Pubdate: Wed, 29 Jan 2014
Source: Republican & Herald (PA)
Copyright: 2014 Pottsville Republican, Inc
Contact:  http://republicanherald.com
Details: http://www.mapinc.org/media/1047
Author: Nicholas Kristof, New York Times
Page: 10

3 ENEMAS LATER, STILL NO DRUGS

If you think that protests about overzealous law enforcement are over
the top, listen to what unfolded when the police suspected that David
Eckert, 54, was hiding drugs in his rectum.

Eckert is a shy junk dealer struggling to get by in Hidalgo County,
N.M. He lives a working-class life, drives a 16-year-old pickup and
was convicted in 2008 of methamphetamine possession.

Police officers, suspecting he might still be involved in drugs, asked
him to step out of his pickup early last year after stopping him for a
supposed traffic violation.

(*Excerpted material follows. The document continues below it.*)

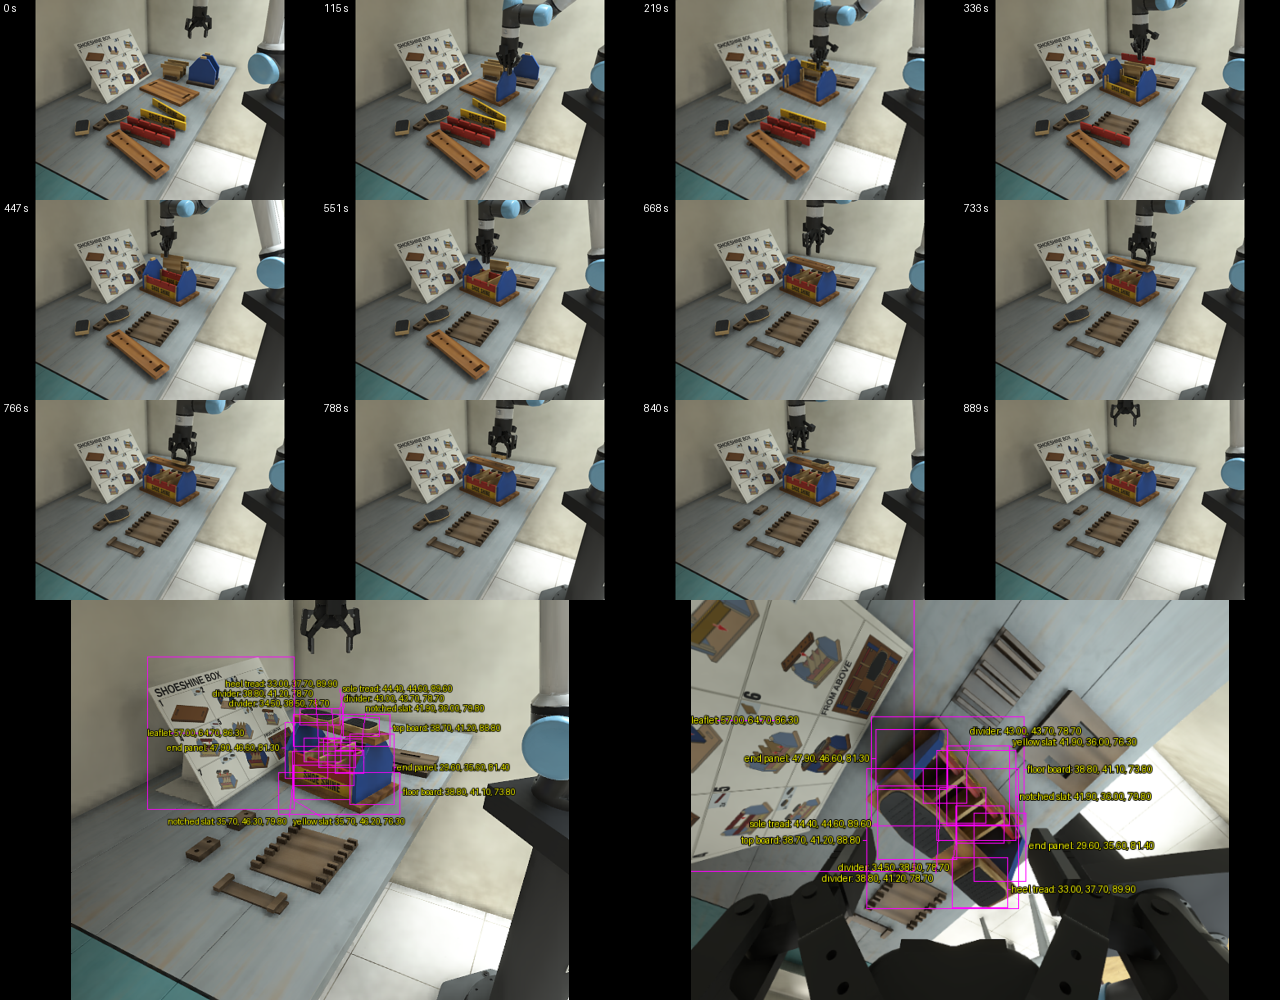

No drugs or weapons were found on Eckert
or in his truck, but a police dog showed interest in the vehicle and
an officer wrote that Eckert's posture was "erect and he kept his legs
together."

That led the police to speculate that he might be hiding drugs
internally, so they took him in handcuffs to a nearby hospital
emergency room and asked the doctor, Dr. Adam Ash, to conduct a
forcible search of his rectum. Ash refused, saying it would be unethical.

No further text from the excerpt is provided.